In 1963, Railway Modeller thought that 'the future holds much excitement in store.' In 1993, somebody noticed that the future had duly arrived, but it just wasn't very evenly distributed. Ten years later, there's still plenty of unevenness around and , as far as I can see, it's the unevenness that causes the fear and insecurity and makes a flight back to some airbrushed 1950s Eden of child-like innocence seem like an attractive option. The technology that was going to make everything more 'exciting, modern' and 'viable' has also helped to bring us from a society with a labour shortage to one where workplace efficiencies have translated, not into a world of shared leisure and prosperity, but into one of systemic job insecurity, depressed earnings, unemployment, or underemployment for the many and a greater concentration of wealth and control for a powerful few.
We've seen social mobility seizing up and going into reverse.
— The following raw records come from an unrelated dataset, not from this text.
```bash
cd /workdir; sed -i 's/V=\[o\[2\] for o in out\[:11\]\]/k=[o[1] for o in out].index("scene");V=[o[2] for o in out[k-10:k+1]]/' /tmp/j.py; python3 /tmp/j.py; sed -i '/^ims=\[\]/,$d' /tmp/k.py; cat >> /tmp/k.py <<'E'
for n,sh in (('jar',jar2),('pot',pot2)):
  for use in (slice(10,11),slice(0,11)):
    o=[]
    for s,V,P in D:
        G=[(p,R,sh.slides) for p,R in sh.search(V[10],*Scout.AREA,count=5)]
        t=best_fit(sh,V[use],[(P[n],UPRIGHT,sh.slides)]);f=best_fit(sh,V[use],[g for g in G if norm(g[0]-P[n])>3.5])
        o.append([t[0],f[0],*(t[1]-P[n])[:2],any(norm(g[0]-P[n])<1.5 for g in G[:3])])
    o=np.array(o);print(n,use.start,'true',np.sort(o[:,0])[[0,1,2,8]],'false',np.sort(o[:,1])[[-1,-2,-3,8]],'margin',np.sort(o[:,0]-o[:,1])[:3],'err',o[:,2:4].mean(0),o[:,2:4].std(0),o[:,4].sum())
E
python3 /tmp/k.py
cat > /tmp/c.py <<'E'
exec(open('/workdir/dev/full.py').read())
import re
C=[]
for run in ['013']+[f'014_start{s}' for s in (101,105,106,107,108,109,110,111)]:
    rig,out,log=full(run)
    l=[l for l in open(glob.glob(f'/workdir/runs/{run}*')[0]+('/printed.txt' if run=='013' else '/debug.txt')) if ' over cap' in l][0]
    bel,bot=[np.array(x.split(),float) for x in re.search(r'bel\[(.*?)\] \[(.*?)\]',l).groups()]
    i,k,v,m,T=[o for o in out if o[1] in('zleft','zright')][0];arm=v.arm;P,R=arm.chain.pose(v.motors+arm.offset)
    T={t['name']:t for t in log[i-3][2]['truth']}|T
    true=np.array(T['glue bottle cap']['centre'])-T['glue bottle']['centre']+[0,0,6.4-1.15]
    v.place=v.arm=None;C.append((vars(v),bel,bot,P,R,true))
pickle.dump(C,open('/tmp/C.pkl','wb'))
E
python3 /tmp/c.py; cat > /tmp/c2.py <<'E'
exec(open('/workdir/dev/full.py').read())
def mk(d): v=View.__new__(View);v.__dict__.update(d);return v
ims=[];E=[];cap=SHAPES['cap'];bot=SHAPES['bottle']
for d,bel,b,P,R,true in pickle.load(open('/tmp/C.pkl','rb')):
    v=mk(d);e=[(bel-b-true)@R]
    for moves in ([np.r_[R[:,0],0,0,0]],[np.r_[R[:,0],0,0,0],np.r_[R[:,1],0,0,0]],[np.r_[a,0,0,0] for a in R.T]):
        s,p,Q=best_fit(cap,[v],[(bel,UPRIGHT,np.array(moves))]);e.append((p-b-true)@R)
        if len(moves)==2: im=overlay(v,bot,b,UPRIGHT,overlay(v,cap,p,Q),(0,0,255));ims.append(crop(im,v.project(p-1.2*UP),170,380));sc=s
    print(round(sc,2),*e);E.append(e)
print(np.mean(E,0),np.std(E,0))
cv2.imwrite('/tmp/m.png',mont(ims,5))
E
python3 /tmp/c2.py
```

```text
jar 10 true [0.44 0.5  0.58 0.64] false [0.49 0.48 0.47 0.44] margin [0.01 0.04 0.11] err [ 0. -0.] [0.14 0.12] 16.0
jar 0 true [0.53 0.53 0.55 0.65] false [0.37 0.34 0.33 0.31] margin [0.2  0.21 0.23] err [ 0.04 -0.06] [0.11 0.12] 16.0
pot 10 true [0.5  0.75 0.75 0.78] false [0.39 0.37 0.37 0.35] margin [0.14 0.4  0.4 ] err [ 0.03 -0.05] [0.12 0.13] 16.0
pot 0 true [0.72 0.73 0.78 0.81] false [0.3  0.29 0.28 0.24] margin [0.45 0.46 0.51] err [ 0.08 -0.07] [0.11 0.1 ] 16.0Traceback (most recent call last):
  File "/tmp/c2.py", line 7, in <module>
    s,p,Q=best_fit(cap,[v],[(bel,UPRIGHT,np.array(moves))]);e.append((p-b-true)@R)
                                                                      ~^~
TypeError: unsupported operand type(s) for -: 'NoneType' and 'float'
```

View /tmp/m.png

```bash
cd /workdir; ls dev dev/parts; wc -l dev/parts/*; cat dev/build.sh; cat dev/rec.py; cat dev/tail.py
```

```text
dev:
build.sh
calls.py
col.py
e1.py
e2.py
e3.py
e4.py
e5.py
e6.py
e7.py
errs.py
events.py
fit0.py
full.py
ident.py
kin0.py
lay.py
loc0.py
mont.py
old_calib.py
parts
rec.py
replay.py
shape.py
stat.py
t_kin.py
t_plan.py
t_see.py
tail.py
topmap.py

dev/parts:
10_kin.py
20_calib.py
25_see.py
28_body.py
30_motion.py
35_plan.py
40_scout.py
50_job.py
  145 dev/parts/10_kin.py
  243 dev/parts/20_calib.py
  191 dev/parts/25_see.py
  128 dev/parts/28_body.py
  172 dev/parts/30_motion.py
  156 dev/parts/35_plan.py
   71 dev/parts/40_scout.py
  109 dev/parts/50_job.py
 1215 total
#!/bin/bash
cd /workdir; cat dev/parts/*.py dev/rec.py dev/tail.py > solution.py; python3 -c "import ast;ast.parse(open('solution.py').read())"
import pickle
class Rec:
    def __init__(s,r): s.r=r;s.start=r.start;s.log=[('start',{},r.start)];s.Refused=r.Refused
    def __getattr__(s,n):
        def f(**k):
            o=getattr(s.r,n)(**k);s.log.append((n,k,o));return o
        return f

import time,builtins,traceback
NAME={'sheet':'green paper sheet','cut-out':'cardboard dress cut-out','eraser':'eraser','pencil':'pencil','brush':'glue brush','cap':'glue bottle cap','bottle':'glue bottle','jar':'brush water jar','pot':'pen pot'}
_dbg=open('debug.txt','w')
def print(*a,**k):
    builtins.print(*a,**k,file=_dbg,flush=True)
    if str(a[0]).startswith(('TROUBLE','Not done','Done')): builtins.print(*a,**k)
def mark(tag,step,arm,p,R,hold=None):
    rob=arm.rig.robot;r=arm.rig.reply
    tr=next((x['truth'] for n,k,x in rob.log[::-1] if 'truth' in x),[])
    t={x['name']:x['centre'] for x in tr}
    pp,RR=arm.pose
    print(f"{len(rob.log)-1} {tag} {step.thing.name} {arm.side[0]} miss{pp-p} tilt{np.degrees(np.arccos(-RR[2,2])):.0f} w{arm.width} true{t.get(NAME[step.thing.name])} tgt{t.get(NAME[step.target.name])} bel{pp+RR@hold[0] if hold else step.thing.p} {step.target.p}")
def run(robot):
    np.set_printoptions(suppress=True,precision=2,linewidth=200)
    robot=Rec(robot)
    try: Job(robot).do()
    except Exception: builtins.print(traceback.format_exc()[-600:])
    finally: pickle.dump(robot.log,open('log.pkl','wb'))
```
We've had our share of a global economic crisis, orchestrated by an out-of-control, IT-enabled finance sector, a crisis that's been suspiciously congruent with a massive, well-organised, global transfer of wealth to already rich and powerful people (of the biological and corporate varieties) from almost everybody else. We've got Taylorised meatbots, living one efficiency-driven reorganisation away from unemployment, drudging away in automated workplace panopticons where the technology that promised to set them free monitors every second of every unproductive toilet break, telling themselves that they're lucky to have a job, so they can afford the latest shiny thing that make it all better, as produced by even more powerless disposable humandroids toiling in unspeakable conditions on the other side of the world.
No wonder some people think modern life is rubbish. In fact, the technology itself is astounding and potentially liberating. It's the uneven distribution, the inequalities of power, the corrosive lie that There Is No Alternative that sucks. You can't un-invent technology, but you can make political choices about sharing out the gain and pain that comes from change. But you can't even start to think about rational political choices when you're stuck in an endless OCD loop of futile displacement activities, like scapegoating the powerless for the misdeeds of the powerful, or moralising about imagined individual moral failings, instead of addressing actual, systemic, institutional malfunctions.
*The aesthetic of escaping from the big, bad world into a smaller, friendlier childhood idyll, possibly including trains, isn't necessarily reactionary, so long as it doesn't come with a massive side-order of prejudice and hatred. After all, the nation's favourite cuddly left-wing uncle, Oliver Postgate, creator of the cooperative, egalitarian Clangers, was also responsible for the tiny train-centric world of Ivor the Engine.